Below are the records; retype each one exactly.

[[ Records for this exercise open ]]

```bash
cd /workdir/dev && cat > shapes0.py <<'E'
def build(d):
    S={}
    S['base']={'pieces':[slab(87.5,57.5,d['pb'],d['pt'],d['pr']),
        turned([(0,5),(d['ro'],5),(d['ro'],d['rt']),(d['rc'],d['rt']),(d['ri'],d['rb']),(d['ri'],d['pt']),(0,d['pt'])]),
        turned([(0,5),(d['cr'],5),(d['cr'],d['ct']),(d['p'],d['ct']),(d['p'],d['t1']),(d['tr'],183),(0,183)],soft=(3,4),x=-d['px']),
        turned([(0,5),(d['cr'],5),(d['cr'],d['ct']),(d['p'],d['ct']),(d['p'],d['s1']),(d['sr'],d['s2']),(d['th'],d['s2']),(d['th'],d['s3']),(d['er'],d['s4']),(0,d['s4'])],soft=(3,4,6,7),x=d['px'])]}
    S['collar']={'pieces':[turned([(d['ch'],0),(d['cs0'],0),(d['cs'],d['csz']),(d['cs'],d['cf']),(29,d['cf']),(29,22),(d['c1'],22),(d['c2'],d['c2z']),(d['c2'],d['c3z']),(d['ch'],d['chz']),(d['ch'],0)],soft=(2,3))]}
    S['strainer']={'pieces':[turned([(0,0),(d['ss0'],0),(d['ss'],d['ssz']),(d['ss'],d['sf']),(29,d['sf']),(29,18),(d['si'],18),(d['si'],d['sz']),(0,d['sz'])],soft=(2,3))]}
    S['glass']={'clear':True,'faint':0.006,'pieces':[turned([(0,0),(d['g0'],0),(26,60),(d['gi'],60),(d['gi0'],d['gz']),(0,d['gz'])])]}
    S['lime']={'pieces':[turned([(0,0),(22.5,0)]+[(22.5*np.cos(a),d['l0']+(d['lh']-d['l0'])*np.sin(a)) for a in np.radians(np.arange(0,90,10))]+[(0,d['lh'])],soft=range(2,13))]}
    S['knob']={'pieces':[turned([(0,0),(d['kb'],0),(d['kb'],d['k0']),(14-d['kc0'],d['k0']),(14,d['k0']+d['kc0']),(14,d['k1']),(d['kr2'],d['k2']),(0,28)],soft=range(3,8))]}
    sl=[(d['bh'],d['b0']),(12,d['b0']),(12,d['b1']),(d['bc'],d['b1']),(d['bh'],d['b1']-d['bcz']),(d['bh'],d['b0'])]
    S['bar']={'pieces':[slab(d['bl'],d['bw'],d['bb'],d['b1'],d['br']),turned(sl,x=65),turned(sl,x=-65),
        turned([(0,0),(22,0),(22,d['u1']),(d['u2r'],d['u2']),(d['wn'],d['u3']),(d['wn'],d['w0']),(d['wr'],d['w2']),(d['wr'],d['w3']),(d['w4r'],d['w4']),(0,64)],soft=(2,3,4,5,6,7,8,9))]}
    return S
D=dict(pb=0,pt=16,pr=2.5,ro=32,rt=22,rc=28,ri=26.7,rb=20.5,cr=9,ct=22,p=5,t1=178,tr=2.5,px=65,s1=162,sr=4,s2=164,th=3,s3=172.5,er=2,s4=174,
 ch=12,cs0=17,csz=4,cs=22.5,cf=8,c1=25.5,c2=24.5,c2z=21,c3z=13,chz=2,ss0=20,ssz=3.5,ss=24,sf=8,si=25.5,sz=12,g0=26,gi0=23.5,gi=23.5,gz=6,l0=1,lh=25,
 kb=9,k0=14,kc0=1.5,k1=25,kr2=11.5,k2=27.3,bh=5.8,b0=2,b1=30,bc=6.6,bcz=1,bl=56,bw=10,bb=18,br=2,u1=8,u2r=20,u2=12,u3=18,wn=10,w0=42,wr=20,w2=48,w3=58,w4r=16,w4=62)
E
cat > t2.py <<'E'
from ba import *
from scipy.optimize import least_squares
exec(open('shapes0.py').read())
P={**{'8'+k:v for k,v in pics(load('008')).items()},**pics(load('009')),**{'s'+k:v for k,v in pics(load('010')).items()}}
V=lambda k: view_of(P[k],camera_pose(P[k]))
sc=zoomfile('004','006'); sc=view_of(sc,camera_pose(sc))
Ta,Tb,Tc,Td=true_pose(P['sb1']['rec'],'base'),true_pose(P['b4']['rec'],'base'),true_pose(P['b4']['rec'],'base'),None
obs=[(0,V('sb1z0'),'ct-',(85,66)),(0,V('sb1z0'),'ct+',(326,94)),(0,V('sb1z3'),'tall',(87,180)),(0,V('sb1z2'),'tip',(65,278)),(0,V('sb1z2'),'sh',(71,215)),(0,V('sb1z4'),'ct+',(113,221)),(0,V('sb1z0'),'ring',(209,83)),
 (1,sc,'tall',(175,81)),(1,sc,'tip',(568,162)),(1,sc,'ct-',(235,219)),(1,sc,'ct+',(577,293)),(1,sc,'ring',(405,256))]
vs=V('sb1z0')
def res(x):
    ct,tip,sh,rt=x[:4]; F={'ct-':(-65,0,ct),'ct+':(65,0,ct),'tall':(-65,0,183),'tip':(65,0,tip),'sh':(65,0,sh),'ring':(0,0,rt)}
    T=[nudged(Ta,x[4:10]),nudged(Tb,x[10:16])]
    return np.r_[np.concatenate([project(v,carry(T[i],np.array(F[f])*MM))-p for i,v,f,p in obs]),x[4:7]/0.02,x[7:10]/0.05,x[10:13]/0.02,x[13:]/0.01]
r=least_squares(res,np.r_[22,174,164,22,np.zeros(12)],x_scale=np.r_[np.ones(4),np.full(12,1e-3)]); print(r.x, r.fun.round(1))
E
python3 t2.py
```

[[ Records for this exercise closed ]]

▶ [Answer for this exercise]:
```bash
cd /workdir/dev && cat > shapes0.py <<'E'
def build(d):
    S={}
    S['base']={'pieces':[slab(87.5,57.5,d['pb'],d['pt'],d['pr']),
        turned([(0,5),(d['ro'],5),(d['ro'],d['rt']),(d['rc'],d['rt']),(d['ri'],d['rb']),(d['ri'],d['pt']),(0,d['pt'])]),
        turned([(0,5),(d['cr'],5),(d['cr'],d['ct']),(d['p'],d['ct']),(d['p'],d['t1']),(d['tr'],183),(0,183)],soft=(3,4),x=-d['px']),
        turned([(0,5),(d['cr'],5),(d['cr'],d['ct']),(d['p'],d['ct']),(d['p'],d['s1']),(d['sr'],d['s2']),(d['th'],d['s2']),(d['th'],d['s3']),(d['er'],d['s4']),(0,d['s4'])],soft=(3,4,6,7),x=d['px'])]}
    S['collar']={'pieces':[turned([(d['ch'],0),(d['cs0'],0),(d['cs'],d['csz']),(d['cs'],d['cf']),(29,d['cf']),(29,22),(d['c1'],22),(d['c2'],d['c2z']),(d['c2'],d['c3z']),(d['ch'],d['chz']),(d['ch'],0)],soft=(2,3))]}
    S['strainer']={'pieces':[turned([(0,0),(d['ss0'],0),(d['ss'],d['ssz']),(d['ss'],d['sf']),(29,d['sf']),(29,18),(d['si'],18),(d['si'],d['sz']),(0,d['sz'])],soft=(2,3))]}
    S['glass']={'clear':True,'faint':0.006,'pieces':[turned([(0,0),(d['g0'],0),(26,60),(d['gi'],60),(d['gi0'],d['gz']),(0,d['gz'])])]}
    S['lime']={'pieces':[turned([(0,0),(22.5,0)]+[(22.5*np.cos(a),d['l0']+(d['lh']-d['l0'])*np.sin(a)) for a in np.radians(np.arange(0,90,10))]+[(0,d['lh'])],soft=range(2,13))]}
    S['knob']={'pieces':[turned([(0,0),(d['kb'],0),(d['kb'],d['k0']),(14-d['kc0'],d['k0']),(14,d['k0']+d['kc0']),(14,d['k1']),(d['kr2'],d['k2']),(0,28)],soft=range(3,8))]}
    sl=[(d['bh'],d['b0']),(12,d['b0']),(12,d['b1']),(d['bc'],d['b1']),(d['bh'],d['b1']-d['bcz']),(d['bh'],d['b0'])]
    S['bar']={'pieces':[slab(d['bl'],d['bw'],d['bb'],d['b1'],d['br']),turned(sl,x=65),turned(sl,x=-65),
        turned([(0,0),(22,0),(22,d['u1']),(d['u2r'],d['u2']),(d['wn'],d['u3']),(d['wn'],d['w0']),(d['wr'],d['w2']),(d['wr'],d['w3']),(d['w4r'],d['w4']),(0,64)],soft=(2,3,4,5,6,7,8,9))]}
    return S
D=dict(pb=0,pt=16,pr=2.5,ro=32,rt=22,rc=28,ri=26.7,rb=20.5,cr=9,ct=22,p=5,t1=178,tr=2.5,px=65,s1=162,sr=4,s2=164,th=3,s3=172.5,er=2,s4=174,
 ch=12,cs0=17,csz=4,cs=22.5,cf=8,c1=25.5,c2=24.5,c2z=21,c3z=13,chz=2,ss0=20,ssz=3.5,ss=24,sf=8,si=25.5,sz=12,g0=26,gi0=23.5,gi=23.5,gz=6,l0=1,lh=25,
 kb=9,k0=14,kc0=1.5,k1=25,kr2=11.5,k2=27.3,bh=5.8,b0=2,b1=30,bc=6.6,bcz=1,bl=56,bw=10,bb=18,br=2,u1=8,u2r=20,u2=12,u3=18,wn=10,w0=42,wr=20,w2=48,w3=58,w4r=16,w4=62)
E
cat > t2.py <<'E'
from ba import *
from scipy.optimize import least_squares
exec(open('shapes0.py').read())
P={**{'8'+k:v for k,v in pics(load('008')).items()},**pics(load('009')),**{'s'+k:v for k,v in pics(load('010')).items()}}
V=lambda k: view_of(P[k],camera_pose(P[k]))
sc=zoomfile('004','006'); sc=view_of(sc,camera_pose(sc))
Ta,Tb,Tc,Td=true_pose(P['sb1']['rec'],'base'),true_pose(P['b4']['rec'],'base'),true_pose(P['b4']['rec'],'base'),None
obs=[(0,V('sb1z0'),'ct-',(85,66)),(0,V('sb1z0'),'ct+',(326,94)),(0,V('sb1z3'),'tall',(87,180)),(0,V('sb1z2'),'tip',(65,278)),(0,V('sb1z2'),'sh',(71,215)),(0,V('sb1z4'),'ct+',(113,221)),(0,V('sb1z0'),'ring',(209,83)),
 (1,sc,'tall',(175,81)),(1,sc,'tip',(568,162)),(1,sc,'ct-',(235,219)),(1,sc,'ct+',(577,293)),(1,sc,'ring',(405,256))]
vs=V('sb1z0')
def res(x):
    ct,tip,sh,rt=x[:4]; F={'ct-':(-65,0,ct),'ct+':(65,0,ct),'tall':(-65,0,183),'tip':(65,0,tip),'sh':(65,0,sh),'ring':(0,0,rt)}
    T=[nudged(Ta,x[4:10]),nudged(Tb,x[10:16])]
    return np.r_[np.concatenate([project(v,carry(T[i],np.array(F[f])*MM))-p for i,v,f,p in obs]),x[4:7]/0.02,x[7:10]/0.05,x[10:13]/0.02,x[13:]/0.01]
r=least_squares(res,np.r_[22,174,164,22,np.zeros(12)],x_scale=np.r_[np.ones(4),np.full(12,1e-3)]); print(r.x, r.fun.round(1))
E
python3 t2.py
```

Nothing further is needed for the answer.